Is There a Fee for Using a Media Server?
Have you ever wondered how platforms like YouTube and Facebook can offer livestreaming services for free, while others charge for it? The answer is simple: they do charge for it—just not directly. These social media giants generate revenue by monetizing user data. They know an incredible amount about their users, and the income from selling this data helps fund the massive IT infrastructure that powers their livestreaming services, which in turn attracts even more users.
Understanding the Media Server Usage Fee
A media server (or streaming server) is a central component in live broadcasting. For example, a video production crew typically sends their feed from an OB van to a media server, which viewers can access online to watch the broadcast. Today, global internet infrastructure plays a major role in delivering these streams. CDN (Content Delivery Network) services ensure that viewers around the world can access the stream quickly and with consistent quality.
Streaming video—whether live or on demand—consumes data. This is the most crucial metric today, and it’s how media server and CDN providers calculate pricing. The only real question is who ends up paying that bill. For instance, Netflix uses a subscription model, while others charge based on actual data usage.
Why Should Event Organizers and Rights Holders Care?

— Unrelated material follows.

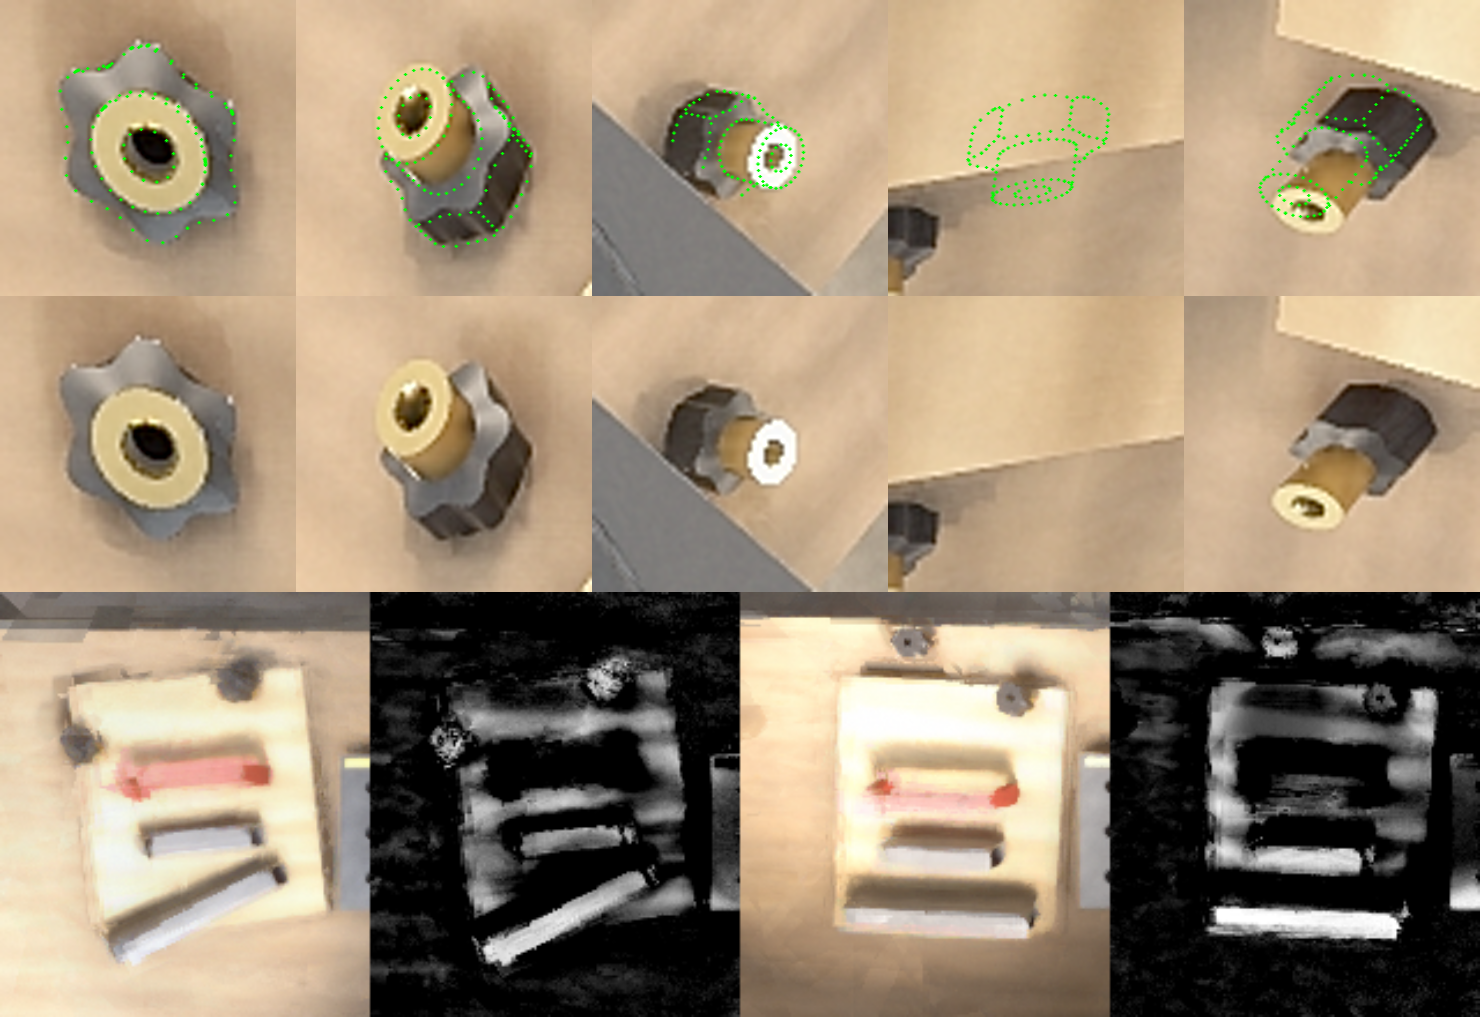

The time will inevitably come when free streaming services are no longer viable for professional broadcasts. YouTube might block a stream due to music licensing issues or run competitor ads over your content. Facebook deletes livestreams after 30 days and might cut off a stream immediately due to music rights. When these limitations start to impact your brand or event, you’ll need a streaming solution that gives you full control. And at that point, you’ll have to consider how many viewers you expect—and how much data traffic that will generate.

The logic of data usage
Data consumption in livestreaming is straightforward: the more people watch your broadcast online, the more bandwidth is used. And the higher the video quality, the more data is transmitted—and the more expensive it becomes to operate the streaming infrastructure. So yes, the cost of a media server is closely tied to viewership numbers. But it’s most useful to evaluate this cost per viewer right from the planning stage, especially since success is typically measured in terms of audience size. We can help you calculate that in advance or provide accurate post-event statistics.
The Trap of Viewership Metrics
So what exactly is your viewership? It may seem like a simple question, but it’s not. There’s a reason YouTube and Facebook never reveal the number of unique viewers in their stats. Sure, you see a number—but if someone clicks on your video, it often counts as a view even if they only watched for a few seconds.
We’re flooded with statistics showing seconds watched, click counts, and engagement rates. But do those metrics really matter for live broadcasting? Or is it more important to know how many different people actually watched your live stream in a stable, sustained way? The real number of unique viewers is more and more harder to get from providers.